Hierarchies of Attention and Abstraction in Observability

When designing observability and controllability interfaces for systems of services, or any system for that matter, it is essential to consider how it connects the operator to the operational domain in terms of the information content, structure, and (visual) forms. What representation is most effective in the immediate grounding of an operator within a situation? How efficiently and accurately can the information be communicated, playing to perceptual and cognitive strengths? Here is where an abstraction and attention hierarchy can significantly facilitate the monitoring and management of a complex system, chiefly where situational awareness, understanding of dynamics and constraints, and the ability to predict, to some small degree into the future, are of critical importance.

While an abstraction hierarchy consists of multiple levels (or layers), it still relates to the same operational domain, much like situational awareness or service level management. At each level, a new model of terms, concepts, and relations are introduced. An observer of such a hierarchically organized system can decide which particular level of information and interaction is most suitable for the task (or goal) at hand, based on their level of expertise and knowledge of the system. Levels in the abstraction hierarchy regulate lower levels by way of constraints and conditions, whereas lower levels stimulate state changes in higher levels. In crossing the layered boundaries, an operator increases their understanding of the system. Moving from bottom to top, the operator obtains a greater awareness of what is significant in terms of the system’s functioning and goals. While moving from top to bottom, a more detailed explanation and exploration are provided of how a system brings about higher levels’ goals and plans – dynamics surface at the top and data at the bottom. It is important that there is some degree of traceability and relatability in moving in either direction.

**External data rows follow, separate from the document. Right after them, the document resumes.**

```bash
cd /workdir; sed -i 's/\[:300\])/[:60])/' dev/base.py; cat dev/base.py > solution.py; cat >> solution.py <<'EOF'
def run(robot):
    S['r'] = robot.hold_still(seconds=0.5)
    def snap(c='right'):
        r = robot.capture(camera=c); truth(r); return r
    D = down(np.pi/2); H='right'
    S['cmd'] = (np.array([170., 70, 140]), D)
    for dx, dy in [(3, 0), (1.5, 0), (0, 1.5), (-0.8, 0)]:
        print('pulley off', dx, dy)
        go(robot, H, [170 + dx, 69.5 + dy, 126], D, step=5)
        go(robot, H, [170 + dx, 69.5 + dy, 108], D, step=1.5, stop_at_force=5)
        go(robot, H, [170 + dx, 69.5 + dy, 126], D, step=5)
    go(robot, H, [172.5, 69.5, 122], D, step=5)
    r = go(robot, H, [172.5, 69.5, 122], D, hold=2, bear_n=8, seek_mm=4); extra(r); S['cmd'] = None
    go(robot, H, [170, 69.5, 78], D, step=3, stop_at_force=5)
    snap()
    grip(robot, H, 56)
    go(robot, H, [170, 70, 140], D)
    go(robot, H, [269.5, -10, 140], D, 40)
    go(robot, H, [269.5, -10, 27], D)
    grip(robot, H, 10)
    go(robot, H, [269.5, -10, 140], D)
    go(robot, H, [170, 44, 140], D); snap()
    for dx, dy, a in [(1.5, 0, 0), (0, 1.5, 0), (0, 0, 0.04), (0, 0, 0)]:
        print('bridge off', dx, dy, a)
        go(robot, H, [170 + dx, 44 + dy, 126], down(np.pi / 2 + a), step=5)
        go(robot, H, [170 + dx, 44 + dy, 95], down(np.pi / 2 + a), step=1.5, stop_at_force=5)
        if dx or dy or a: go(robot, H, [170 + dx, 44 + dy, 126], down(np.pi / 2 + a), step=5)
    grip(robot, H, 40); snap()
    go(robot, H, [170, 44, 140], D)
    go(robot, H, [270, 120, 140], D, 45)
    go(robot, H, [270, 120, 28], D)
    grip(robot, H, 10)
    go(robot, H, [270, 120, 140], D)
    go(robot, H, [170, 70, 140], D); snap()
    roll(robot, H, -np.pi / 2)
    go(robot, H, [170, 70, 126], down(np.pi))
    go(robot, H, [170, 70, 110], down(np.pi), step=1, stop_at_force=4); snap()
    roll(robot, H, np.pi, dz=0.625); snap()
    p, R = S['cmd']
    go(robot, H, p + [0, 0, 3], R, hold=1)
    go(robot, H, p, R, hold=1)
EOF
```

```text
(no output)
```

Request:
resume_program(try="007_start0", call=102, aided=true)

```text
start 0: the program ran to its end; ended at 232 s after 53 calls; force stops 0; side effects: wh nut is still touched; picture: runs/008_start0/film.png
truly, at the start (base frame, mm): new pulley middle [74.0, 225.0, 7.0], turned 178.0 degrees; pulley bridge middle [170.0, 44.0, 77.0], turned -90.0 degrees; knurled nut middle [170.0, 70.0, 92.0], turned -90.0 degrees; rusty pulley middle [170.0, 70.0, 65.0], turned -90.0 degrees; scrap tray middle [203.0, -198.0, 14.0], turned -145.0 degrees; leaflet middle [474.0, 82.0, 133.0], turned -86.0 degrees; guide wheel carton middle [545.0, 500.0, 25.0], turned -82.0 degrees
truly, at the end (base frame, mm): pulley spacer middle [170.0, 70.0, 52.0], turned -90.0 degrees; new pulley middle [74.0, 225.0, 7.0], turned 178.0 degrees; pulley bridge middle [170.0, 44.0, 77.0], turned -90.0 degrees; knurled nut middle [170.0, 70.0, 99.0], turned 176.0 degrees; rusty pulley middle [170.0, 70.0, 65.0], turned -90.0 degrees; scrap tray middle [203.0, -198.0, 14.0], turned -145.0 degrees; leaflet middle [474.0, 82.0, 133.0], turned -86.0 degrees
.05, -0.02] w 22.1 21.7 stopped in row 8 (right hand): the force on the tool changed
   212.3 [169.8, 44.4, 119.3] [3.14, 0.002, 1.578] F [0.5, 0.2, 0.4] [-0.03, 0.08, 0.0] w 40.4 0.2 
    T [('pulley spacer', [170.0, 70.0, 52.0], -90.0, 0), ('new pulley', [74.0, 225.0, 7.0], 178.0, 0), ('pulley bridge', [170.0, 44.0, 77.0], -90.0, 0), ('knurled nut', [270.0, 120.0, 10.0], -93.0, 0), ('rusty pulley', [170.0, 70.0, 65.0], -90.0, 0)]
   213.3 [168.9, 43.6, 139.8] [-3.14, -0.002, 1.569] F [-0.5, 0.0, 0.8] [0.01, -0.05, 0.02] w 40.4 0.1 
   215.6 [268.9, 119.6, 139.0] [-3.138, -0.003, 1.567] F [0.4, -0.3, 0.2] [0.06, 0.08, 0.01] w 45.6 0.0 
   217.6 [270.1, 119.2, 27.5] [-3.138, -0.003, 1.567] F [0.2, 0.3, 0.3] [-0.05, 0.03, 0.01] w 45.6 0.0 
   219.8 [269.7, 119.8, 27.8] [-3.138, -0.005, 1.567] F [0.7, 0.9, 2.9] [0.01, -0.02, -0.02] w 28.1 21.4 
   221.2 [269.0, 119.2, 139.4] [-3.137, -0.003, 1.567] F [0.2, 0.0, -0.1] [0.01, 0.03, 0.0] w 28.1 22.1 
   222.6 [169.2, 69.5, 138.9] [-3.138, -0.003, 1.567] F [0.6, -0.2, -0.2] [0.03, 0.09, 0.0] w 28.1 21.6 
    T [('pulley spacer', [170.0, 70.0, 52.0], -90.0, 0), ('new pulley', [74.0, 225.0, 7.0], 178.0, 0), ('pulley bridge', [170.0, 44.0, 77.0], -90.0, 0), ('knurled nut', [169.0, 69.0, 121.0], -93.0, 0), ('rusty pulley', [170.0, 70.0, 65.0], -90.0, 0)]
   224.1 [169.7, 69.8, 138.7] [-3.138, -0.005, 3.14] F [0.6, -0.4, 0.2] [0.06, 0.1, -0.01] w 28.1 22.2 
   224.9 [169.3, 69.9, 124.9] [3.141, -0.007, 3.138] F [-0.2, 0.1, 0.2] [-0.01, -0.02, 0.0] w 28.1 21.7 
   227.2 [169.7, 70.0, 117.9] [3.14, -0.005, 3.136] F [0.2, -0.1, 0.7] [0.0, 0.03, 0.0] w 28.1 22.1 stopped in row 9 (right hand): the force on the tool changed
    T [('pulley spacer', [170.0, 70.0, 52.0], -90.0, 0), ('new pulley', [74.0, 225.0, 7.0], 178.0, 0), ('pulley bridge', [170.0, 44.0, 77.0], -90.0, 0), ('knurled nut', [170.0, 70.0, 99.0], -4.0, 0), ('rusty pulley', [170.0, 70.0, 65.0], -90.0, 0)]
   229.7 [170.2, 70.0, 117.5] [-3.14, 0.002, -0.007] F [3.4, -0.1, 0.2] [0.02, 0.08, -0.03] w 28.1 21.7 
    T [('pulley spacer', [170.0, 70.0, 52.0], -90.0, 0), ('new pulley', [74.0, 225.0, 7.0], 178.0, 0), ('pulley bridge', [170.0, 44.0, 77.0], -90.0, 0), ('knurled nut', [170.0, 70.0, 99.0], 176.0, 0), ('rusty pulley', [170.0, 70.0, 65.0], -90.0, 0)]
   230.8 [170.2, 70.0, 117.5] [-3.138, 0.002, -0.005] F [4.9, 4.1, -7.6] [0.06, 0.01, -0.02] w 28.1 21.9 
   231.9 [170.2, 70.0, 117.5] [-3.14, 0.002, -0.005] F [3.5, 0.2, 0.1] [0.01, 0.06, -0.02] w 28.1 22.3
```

In thinking about an abstraction level, several internal processes and functions come to mind that occur as information flows upwards from a lower level, passing through before being translated and transformed into something more significant and relevant at a level above. It starts with some stimulus deemed as a happening, an event, originating within either the environment or a lower level if one is present. A recurring stimulus becomes a signal if it pertains to the model and has benefit in terms of constraint, correction, and conditioning. Then, depending on sensitivities, much of the noise is eliminated to prioritize what is significant or signified by signaling. Following on from significance, a process of sequence recording, recalling, and recognition results in the synthesis of meaningful patterns. It starts with measurement, passing through to the model, and ending with the memory of such. Finally, the new information produced is propagated upwards to the next level of abstraction in the hierarchy, typically in a far more condensed form that gives utmost attention to changes in patterned or predicated behavior relevant to the means employed in achieving the higher-level goal(s).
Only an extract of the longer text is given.